As Kai (Tiffany Haddish, criminally underused) and Chris (Barinholtz) prepare for the yearly celebration of family dysfunction that is Thanksgiving, pressure within and outside the house builds around the US government’s new Patriot’s Oath.
This oath is a pledge of unfaltering dedication to the president. It is voluntary—and anyone who loves America would certainly volunteer. Deadline for signing is Black Friday.
The premise allows Barinholtz to mine the old dinner table comedy concept for insights about a divided nation. As lead, he creates a self-righteous liberal who’s quick to judge, blindly passionate and dismissive of other opinions.
Chris’s opposite this holiday season is not exactly his conservative brother Pat (played by actual brother Jon Barinholtz) as much as it is Pat’s Tomi Lahren-esque girlfriend, Abbie (perfectly played by Meredith Hagner). The rest of the family —played by Nora Dunn, Carrie Brownstein, and Chris Ellis —fall somewhere between the two on the political spectrum. Mainly, they’d just like some quiet to enjoy their turkey.
The Oath exacerbates tensions with an all-too-relevant and believable horror, but makes a wild tonal shift when two government officials (John Cho, Billy Magnussen) arrive on Black Friday to talk to Chris, who hasn’t signed.

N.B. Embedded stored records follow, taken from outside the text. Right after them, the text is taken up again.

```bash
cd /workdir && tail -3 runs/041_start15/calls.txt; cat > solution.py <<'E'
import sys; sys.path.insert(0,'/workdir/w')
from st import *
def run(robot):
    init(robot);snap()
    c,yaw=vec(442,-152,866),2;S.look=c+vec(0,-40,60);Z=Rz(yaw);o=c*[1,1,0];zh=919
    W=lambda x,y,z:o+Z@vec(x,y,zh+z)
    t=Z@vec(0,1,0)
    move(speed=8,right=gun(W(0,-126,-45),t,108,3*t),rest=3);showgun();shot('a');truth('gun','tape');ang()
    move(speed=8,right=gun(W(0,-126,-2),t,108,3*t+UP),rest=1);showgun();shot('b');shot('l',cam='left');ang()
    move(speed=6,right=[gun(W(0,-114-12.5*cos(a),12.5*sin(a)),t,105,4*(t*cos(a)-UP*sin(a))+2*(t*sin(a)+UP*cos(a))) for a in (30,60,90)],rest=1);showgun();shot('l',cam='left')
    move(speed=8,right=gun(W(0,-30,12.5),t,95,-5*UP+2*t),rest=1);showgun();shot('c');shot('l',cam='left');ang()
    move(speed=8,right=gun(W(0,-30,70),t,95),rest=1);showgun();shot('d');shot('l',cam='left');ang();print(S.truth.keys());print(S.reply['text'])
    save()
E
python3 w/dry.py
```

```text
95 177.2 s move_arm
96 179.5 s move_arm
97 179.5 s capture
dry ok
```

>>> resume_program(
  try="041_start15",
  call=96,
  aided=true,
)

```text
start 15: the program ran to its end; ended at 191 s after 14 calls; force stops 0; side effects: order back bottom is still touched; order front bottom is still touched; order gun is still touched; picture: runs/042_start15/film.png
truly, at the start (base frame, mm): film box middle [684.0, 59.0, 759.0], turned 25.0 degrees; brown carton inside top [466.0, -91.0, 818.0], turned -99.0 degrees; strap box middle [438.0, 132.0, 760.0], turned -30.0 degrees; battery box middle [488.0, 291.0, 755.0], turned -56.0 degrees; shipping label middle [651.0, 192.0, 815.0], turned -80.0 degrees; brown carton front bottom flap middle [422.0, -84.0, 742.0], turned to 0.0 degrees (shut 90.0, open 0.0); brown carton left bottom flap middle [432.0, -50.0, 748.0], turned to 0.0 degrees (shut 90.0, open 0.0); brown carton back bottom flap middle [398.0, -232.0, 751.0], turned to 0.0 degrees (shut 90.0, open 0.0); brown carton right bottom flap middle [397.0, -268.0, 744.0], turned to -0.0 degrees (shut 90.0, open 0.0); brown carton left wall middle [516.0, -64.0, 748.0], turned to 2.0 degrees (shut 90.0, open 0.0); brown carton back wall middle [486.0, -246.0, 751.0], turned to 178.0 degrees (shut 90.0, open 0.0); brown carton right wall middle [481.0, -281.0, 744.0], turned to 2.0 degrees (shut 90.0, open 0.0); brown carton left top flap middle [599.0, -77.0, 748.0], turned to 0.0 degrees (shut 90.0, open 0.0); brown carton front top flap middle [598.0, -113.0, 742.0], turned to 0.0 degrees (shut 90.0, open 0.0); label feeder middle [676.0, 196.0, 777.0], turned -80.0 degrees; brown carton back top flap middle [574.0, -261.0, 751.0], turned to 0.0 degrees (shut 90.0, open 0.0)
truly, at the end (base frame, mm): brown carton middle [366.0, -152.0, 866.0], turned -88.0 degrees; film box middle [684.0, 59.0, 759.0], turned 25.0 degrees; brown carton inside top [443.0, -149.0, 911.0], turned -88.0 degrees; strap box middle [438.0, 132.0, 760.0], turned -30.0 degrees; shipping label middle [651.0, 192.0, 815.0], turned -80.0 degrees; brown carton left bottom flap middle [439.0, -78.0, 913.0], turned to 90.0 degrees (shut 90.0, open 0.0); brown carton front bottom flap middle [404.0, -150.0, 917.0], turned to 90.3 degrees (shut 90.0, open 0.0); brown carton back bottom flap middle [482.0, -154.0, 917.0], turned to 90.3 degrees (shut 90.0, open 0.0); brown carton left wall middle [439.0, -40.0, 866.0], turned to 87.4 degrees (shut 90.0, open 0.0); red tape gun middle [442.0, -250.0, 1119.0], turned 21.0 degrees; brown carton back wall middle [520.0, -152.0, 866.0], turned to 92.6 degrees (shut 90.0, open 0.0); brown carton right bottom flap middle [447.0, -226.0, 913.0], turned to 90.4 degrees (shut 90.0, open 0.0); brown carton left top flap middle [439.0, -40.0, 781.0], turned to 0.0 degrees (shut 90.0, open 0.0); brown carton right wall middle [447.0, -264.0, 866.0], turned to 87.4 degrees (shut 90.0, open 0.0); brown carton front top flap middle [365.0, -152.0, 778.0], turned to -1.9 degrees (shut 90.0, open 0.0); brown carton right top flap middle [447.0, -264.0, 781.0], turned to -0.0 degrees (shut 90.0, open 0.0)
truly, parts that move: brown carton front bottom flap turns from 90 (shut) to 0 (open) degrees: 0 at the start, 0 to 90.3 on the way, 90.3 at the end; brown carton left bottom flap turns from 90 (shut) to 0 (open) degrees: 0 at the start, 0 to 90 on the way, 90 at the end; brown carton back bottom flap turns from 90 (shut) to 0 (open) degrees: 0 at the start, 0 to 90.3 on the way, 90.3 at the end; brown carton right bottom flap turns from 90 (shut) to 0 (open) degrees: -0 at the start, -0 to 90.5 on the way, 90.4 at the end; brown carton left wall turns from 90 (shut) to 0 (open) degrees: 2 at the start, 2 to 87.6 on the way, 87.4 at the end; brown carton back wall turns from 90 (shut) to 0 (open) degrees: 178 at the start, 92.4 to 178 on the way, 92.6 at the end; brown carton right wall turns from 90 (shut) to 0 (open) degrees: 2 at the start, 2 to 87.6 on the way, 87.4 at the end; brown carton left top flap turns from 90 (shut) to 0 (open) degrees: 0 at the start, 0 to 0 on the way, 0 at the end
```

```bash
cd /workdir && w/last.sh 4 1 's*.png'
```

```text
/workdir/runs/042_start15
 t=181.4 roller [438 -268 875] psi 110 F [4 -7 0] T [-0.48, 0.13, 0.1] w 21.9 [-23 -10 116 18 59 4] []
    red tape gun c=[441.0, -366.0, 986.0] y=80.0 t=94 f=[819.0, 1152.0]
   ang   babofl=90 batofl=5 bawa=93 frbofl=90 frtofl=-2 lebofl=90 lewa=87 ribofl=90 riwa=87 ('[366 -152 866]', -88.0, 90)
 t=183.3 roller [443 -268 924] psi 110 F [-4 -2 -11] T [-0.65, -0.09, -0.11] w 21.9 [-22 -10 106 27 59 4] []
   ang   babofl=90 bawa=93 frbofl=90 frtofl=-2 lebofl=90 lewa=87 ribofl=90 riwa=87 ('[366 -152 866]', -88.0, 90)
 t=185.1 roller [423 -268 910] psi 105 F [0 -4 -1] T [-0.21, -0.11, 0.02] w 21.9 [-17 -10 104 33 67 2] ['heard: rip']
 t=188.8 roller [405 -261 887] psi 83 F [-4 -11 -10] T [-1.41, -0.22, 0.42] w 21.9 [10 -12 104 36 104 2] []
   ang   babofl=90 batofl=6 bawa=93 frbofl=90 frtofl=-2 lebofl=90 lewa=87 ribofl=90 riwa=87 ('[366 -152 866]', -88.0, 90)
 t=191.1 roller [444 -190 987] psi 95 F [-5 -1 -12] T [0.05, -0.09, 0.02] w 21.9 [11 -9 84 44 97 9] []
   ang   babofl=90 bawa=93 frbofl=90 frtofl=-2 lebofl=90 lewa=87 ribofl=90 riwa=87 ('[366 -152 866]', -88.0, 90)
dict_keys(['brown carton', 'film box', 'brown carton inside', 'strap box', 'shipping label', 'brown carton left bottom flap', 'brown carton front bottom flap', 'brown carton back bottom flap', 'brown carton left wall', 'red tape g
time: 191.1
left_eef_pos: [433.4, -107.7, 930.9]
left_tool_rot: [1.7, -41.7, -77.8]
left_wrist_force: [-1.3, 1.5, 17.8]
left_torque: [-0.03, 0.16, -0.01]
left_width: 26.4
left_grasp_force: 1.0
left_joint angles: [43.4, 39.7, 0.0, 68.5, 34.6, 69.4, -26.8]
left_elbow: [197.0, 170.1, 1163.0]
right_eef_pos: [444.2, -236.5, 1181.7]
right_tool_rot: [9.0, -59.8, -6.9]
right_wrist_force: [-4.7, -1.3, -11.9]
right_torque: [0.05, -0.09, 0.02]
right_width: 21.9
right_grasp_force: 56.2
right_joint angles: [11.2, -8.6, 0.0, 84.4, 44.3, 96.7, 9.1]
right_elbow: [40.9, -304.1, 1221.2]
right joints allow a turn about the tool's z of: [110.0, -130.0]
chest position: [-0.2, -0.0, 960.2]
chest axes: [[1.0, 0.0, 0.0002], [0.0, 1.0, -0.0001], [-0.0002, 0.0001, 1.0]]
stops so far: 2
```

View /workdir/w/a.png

Barinholtz’s premise is alarmingly tight. Equally on-target is the tension about sharing holidays with politically opposed loved ones, as well as the image of our irrevocably altered news consumption. But beyond that, The Oath doesn’t offer a lot of insight.
It makes some weird decisions and Barinholtz’s dialog—especially the quick one-offs—are both character defining and often hilarious. But as a black comedy, The Oath can’t decide what it delivers. A middle class family comfortably in the suburbs faces the unthinkable: potential incarceration and separation with no true justice system in place to work for their freedom.
Unfortunately, this actually describes far too many immigrant families for the film to pull that final punch. Barinholtz settles, offering a convenient resolution that robs his film of any credibility its first two acts had earned.